Given an architecture, a network can respond dynamically to different inputs. The preferred paths may change and the output characteristics can vary. Example cases include the effect of environment on metabolism. Personally, I would not consider this as network evolution because the architecture remains the same. Network evolution refers to rewiring or addition of new connections.

It would be apt to classify the biological networks like this:

  • molecular networks

    • Gene regulatory networks (GRN)
    • Molecular (protein-protein) interaction networks (PPI)
    • Cell signaling networks
  • cellular networks

    • Neural networks
    • Biofilms (?)
  • organismal networks

    • Ecological networks (food webs etc)

There are several ways in which a network can evolve: Edge addition, edge deletion, edge modification, node addition, node deletion and node duplication.

In molecular networks edge modification happens when the chemical interaction is affected. For e.g. in a gene regulatory network a promoter-Transcription Factor (TF) interaction can change if there is a mutation in promoter sequence or in the DNA binding domain of TF. Similar situation exists in the cases of PPI and ligand-receptor interactions (Though concept of mutation doesn't apply to ligands). Gene (node) duplications are also common mechanism of evolution of GRN. Gene deletions/inactivations also change the network and in some cases result in complex diseases. Metabolic networks evolve if an enzyme mutates and a new pathway is created. Usually node additions rarely happen; node duplications and edge modifications are more common in molecular networks.

In neural networks the plasticity is higher than molecular networks. There is a basic architecture that is essential to support life but the connections keep changing, nonetheless, in the non-core regions. Since active neurogenesis stops after a certain point, we can assume that number of nodes remains unchanged but edge addition (new synapse), edge deletion (synaptic pruning) and edge modification (long term potentiation/depression) is quite rampant and widespread. In neurodegenerative diseases neurons die and therefore nodes are lost.

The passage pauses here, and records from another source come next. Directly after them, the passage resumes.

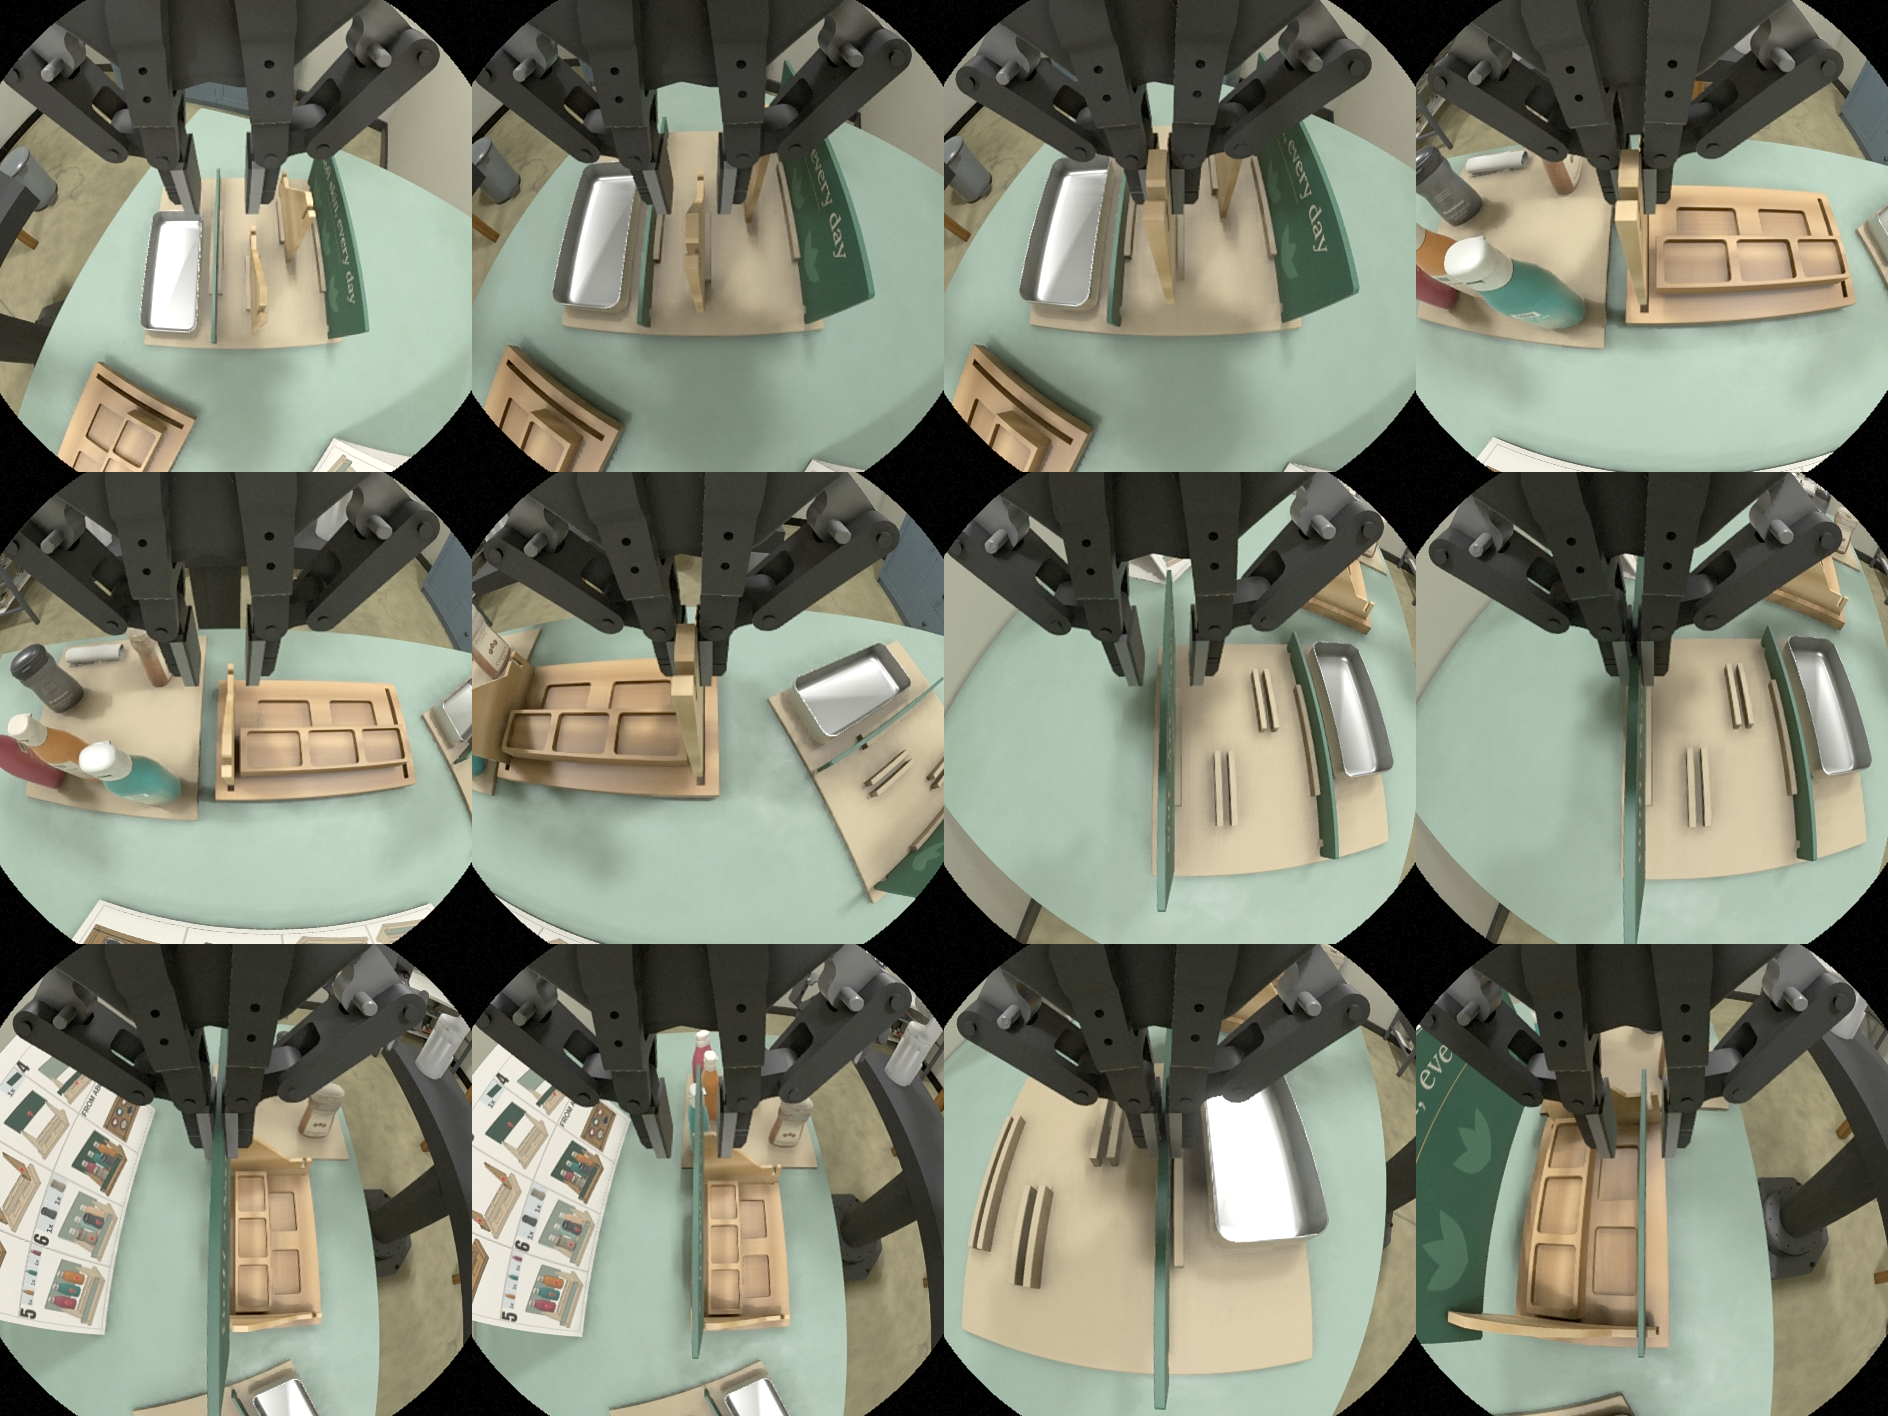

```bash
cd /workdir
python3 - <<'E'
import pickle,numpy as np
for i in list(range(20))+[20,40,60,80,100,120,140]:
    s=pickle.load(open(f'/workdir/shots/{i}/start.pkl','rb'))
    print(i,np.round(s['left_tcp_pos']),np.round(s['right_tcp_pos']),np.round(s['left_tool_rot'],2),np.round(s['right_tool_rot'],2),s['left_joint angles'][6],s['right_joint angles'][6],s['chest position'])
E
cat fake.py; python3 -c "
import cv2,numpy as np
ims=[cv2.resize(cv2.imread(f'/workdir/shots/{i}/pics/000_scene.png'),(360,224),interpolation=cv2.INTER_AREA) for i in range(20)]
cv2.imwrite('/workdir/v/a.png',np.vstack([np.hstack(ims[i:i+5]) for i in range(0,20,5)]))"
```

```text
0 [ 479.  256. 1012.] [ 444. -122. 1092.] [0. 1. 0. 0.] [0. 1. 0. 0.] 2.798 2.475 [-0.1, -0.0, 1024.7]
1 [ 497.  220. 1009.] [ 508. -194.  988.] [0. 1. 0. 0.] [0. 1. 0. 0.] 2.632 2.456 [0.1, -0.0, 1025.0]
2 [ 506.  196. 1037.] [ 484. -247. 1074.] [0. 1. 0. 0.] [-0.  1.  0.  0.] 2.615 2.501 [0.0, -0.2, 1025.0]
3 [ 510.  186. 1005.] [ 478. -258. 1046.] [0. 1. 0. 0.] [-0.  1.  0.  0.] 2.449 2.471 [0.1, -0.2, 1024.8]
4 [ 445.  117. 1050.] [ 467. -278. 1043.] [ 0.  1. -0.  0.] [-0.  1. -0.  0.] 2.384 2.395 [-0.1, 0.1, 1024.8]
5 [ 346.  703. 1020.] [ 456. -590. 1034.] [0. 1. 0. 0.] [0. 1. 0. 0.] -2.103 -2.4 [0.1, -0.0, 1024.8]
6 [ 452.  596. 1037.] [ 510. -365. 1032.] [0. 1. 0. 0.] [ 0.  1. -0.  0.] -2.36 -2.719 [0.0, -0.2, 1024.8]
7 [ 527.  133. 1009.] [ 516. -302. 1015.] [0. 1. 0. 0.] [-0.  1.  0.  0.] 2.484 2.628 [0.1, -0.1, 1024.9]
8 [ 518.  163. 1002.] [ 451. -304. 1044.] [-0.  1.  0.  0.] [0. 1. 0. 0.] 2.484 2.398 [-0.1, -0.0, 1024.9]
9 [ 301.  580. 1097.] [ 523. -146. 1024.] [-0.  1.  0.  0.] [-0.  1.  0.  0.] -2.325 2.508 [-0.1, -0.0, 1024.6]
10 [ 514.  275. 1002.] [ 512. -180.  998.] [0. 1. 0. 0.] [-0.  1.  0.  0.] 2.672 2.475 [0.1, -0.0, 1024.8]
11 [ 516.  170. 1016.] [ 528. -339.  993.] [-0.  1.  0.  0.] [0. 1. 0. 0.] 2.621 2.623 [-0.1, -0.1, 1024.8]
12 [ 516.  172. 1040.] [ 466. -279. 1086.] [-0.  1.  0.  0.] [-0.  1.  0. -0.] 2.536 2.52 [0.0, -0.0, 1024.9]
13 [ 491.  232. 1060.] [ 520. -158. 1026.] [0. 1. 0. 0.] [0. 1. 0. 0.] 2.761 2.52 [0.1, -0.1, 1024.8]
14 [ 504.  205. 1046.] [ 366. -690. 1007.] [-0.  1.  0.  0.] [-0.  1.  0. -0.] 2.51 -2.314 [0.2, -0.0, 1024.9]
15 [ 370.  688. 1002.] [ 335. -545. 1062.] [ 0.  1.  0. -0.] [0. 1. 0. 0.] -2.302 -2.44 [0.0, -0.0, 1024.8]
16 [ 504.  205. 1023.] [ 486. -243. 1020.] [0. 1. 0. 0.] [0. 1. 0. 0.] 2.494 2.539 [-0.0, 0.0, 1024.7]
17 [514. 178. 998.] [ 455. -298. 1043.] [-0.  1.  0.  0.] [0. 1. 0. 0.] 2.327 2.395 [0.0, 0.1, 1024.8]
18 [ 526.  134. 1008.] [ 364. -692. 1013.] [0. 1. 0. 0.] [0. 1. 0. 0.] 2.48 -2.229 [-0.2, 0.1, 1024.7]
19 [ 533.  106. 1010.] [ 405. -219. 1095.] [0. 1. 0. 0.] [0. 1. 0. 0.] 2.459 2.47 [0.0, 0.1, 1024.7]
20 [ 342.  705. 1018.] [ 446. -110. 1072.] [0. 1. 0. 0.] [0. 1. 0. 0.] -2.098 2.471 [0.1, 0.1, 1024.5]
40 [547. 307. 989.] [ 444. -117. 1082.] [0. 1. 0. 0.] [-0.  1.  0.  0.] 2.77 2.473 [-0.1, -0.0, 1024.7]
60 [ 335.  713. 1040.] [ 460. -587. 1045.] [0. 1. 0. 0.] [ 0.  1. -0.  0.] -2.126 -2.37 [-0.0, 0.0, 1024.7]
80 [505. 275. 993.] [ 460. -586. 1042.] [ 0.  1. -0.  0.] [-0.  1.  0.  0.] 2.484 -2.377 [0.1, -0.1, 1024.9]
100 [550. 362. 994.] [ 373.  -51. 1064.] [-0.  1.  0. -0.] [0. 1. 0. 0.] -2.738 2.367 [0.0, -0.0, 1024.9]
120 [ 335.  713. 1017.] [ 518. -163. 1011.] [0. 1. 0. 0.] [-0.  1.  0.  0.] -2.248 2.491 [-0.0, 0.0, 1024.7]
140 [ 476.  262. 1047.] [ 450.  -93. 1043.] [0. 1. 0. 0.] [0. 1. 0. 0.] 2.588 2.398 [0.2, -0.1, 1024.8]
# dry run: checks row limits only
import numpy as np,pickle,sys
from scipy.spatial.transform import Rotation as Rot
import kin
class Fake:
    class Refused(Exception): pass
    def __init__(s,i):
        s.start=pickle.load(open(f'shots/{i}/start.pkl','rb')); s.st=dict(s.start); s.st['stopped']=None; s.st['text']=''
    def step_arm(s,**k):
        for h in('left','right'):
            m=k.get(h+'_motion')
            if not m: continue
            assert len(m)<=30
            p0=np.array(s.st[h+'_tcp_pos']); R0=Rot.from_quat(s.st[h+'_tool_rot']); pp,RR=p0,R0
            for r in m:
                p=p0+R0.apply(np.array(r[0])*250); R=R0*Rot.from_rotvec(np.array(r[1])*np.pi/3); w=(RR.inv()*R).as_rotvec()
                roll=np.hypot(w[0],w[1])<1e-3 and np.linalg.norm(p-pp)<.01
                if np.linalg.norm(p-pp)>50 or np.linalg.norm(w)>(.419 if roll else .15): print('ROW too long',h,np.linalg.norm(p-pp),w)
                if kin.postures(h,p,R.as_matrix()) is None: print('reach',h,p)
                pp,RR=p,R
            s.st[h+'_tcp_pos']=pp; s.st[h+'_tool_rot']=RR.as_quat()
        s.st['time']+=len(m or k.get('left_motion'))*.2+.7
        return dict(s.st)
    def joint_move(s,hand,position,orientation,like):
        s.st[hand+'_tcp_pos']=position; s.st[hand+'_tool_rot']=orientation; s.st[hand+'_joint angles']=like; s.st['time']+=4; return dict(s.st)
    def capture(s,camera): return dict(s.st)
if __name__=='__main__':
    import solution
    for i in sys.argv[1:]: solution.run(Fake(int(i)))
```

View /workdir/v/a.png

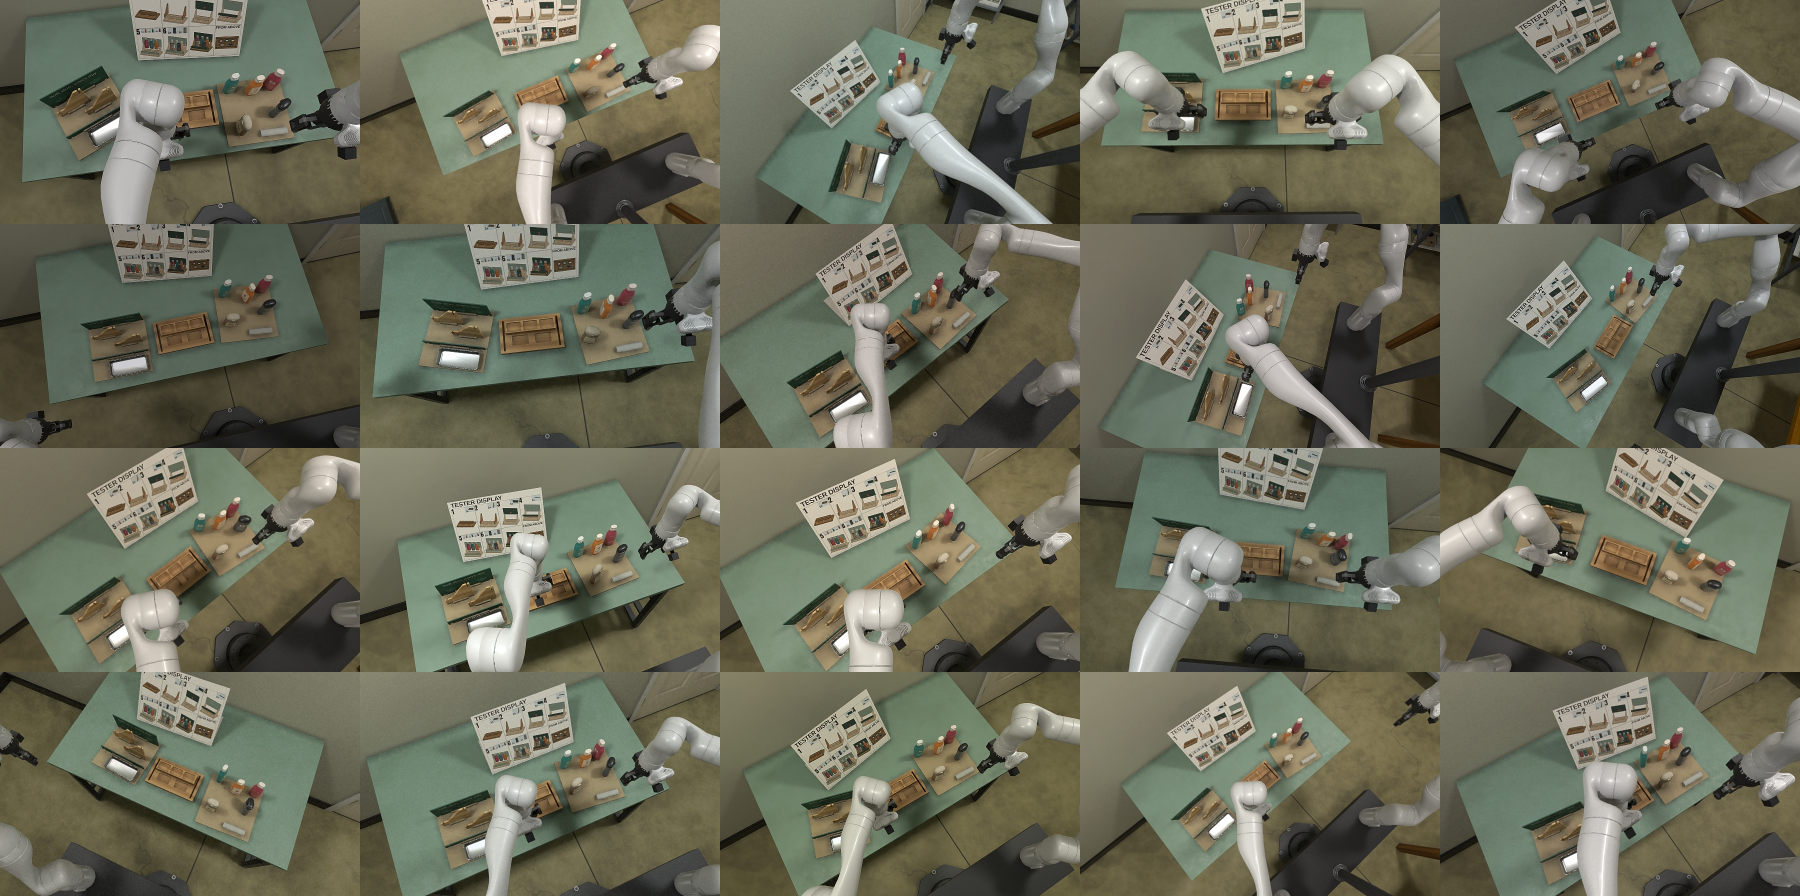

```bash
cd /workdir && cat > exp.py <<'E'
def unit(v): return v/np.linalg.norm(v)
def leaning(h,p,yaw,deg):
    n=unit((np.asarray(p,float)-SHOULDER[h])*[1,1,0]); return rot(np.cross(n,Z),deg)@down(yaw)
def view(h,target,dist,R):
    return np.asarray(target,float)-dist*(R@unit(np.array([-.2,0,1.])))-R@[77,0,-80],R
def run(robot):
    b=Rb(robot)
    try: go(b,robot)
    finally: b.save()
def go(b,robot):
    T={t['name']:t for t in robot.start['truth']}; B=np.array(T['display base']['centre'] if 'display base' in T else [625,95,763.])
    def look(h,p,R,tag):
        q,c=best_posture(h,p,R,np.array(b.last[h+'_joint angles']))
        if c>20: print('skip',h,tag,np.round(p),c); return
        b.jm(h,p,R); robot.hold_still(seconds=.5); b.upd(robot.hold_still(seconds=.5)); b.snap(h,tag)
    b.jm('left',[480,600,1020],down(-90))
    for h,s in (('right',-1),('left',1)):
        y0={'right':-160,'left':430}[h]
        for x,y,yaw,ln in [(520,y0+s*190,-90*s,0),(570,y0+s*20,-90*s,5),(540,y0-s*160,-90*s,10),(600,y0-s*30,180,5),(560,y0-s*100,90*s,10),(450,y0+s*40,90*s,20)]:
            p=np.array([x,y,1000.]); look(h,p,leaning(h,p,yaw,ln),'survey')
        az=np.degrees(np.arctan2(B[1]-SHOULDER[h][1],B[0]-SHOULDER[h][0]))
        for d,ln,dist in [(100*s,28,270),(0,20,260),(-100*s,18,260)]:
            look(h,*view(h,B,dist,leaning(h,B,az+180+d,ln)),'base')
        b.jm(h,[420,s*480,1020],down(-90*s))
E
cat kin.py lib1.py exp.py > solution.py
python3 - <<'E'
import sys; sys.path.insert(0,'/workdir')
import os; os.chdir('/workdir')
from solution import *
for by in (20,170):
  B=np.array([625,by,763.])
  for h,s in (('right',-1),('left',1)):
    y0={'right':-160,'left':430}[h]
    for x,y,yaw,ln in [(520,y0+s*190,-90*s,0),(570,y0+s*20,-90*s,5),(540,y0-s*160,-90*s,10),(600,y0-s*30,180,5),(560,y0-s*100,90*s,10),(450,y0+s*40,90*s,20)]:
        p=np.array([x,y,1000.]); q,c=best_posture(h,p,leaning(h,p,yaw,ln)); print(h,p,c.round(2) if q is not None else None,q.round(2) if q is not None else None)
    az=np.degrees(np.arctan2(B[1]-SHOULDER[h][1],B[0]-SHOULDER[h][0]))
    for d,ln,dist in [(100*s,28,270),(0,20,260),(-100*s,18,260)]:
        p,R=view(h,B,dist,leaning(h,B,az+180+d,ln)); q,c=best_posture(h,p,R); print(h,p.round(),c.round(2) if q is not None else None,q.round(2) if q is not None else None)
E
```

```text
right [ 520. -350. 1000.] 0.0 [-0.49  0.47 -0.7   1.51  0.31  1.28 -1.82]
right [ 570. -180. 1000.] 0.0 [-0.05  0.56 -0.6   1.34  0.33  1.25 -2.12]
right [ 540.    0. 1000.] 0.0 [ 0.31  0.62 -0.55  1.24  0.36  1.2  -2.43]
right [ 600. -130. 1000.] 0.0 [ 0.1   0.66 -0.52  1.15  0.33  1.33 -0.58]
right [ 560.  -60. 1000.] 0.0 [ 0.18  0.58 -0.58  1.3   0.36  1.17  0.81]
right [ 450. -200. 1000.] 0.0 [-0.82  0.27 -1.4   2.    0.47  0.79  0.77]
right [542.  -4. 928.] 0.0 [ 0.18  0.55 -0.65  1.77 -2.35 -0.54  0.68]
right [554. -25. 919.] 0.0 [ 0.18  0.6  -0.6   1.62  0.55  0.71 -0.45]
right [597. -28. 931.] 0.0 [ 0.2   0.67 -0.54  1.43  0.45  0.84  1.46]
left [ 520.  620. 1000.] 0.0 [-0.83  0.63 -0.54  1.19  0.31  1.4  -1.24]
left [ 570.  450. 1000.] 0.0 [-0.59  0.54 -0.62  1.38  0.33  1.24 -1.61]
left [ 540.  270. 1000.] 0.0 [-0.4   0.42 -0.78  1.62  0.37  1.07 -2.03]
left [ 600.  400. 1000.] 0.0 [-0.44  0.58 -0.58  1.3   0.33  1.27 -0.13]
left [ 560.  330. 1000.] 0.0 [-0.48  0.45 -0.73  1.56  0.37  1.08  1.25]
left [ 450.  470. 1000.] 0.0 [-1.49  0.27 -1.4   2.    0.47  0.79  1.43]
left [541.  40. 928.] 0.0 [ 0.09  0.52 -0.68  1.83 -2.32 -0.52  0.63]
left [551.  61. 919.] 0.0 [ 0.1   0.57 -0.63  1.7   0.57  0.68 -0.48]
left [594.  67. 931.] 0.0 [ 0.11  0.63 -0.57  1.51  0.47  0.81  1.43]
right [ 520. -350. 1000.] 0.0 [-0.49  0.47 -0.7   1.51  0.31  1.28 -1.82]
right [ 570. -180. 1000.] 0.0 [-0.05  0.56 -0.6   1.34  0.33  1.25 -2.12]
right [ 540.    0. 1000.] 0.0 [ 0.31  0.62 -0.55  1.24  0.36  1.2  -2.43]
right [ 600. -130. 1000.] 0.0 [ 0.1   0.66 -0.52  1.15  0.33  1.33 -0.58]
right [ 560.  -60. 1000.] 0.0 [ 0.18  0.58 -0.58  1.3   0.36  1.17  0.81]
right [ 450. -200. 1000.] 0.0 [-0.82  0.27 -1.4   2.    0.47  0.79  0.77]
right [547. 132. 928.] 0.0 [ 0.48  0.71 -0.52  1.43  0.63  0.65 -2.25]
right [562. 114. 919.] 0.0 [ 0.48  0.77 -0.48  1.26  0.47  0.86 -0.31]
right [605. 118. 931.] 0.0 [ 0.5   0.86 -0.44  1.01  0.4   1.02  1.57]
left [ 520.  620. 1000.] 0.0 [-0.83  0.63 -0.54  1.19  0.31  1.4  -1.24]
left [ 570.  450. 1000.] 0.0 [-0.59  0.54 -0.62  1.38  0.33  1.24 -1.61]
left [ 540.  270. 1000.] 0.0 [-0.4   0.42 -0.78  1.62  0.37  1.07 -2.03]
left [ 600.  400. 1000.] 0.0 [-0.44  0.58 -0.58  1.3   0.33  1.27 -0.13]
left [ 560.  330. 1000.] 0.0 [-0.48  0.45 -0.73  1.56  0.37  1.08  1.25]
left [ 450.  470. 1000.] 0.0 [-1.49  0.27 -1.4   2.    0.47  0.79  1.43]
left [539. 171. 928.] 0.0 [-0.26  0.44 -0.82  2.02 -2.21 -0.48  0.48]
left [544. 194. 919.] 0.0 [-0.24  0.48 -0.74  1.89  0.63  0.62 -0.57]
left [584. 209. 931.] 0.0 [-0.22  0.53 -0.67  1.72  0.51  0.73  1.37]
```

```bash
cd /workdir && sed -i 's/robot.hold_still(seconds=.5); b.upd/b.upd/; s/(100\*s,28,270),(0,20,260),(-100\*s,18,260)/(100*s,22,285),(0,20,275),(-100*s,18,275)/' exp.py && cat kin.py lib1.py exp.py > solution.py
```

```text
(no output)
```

Ecological networks are affected by environment and geological barriers. So there are several subnetworks (ecosystems) that are weakly or strongly connected with each other. Introduction of foreign species (node addition) causes immediate perturbation of the local network architecture. Long term effects arise because of extinction (node deletions), speciation (node evolution leading to edge modification i.e feeding habits etc).

It is also to be noted that in all the cases the effect of a change on a network depends on which node/edge is affected; hubs are under tight scrutiny and are protected from perturbations because any dysregulation can lead to network collapse. Some networks also follow the preferential attachment behavior (which appears contradictory to hub preservation as a mechanism). I guess that molecular networks do not employ preferential attachment whereas ecological networks do.


The following does not answer the question! It only gives some ideas of where I personnaly found some work involving network analysis in biology.

Most of the networks I've heard about in biology concern

  • network of species interactions
  • network of individual interactions within a population
  • network of subpopulation interactions within a metapopulation
  • neuronal network
  • anatomy network (blood vessels, skelleton, etc..)
  • network of metabolic pathways.

I give you below a bunch of article title that discuss networks in biology. I'll probably add the links later $ \ddot\smile$ but if you just copy-paste these titles on scholar.google or on WebOfKnowledge you will easily find the articles.

  • Evolution of a vertebrate social decision-making network
  • climate change, human impacts coral reefs
  • architecture of mutualistic increase biodiviversity
  • variation in migration propensity among individuals maintained by landscape structure
  • skeleton and fractal scaling in complex networks
  • Habitat modification alters the structure of tropical host-parasitoid food webs

This last article concerns the impact of various environment on the network of interactions between host and parasites. Fairly interesting for a biologist.

I would expect that most evolving networks in biology concerns the impact of environmental changes on the network of species, subpopulations and species interactions. You may have expected some stuff that are more related to evolutionary biology. I think most of this work concers evolutionary ecology and evolutionary processes in metapopulations. Here is a very interesting and very theoretical article (by stuart kauffmann) on evolutionary biology though that has nothing to do with ecology.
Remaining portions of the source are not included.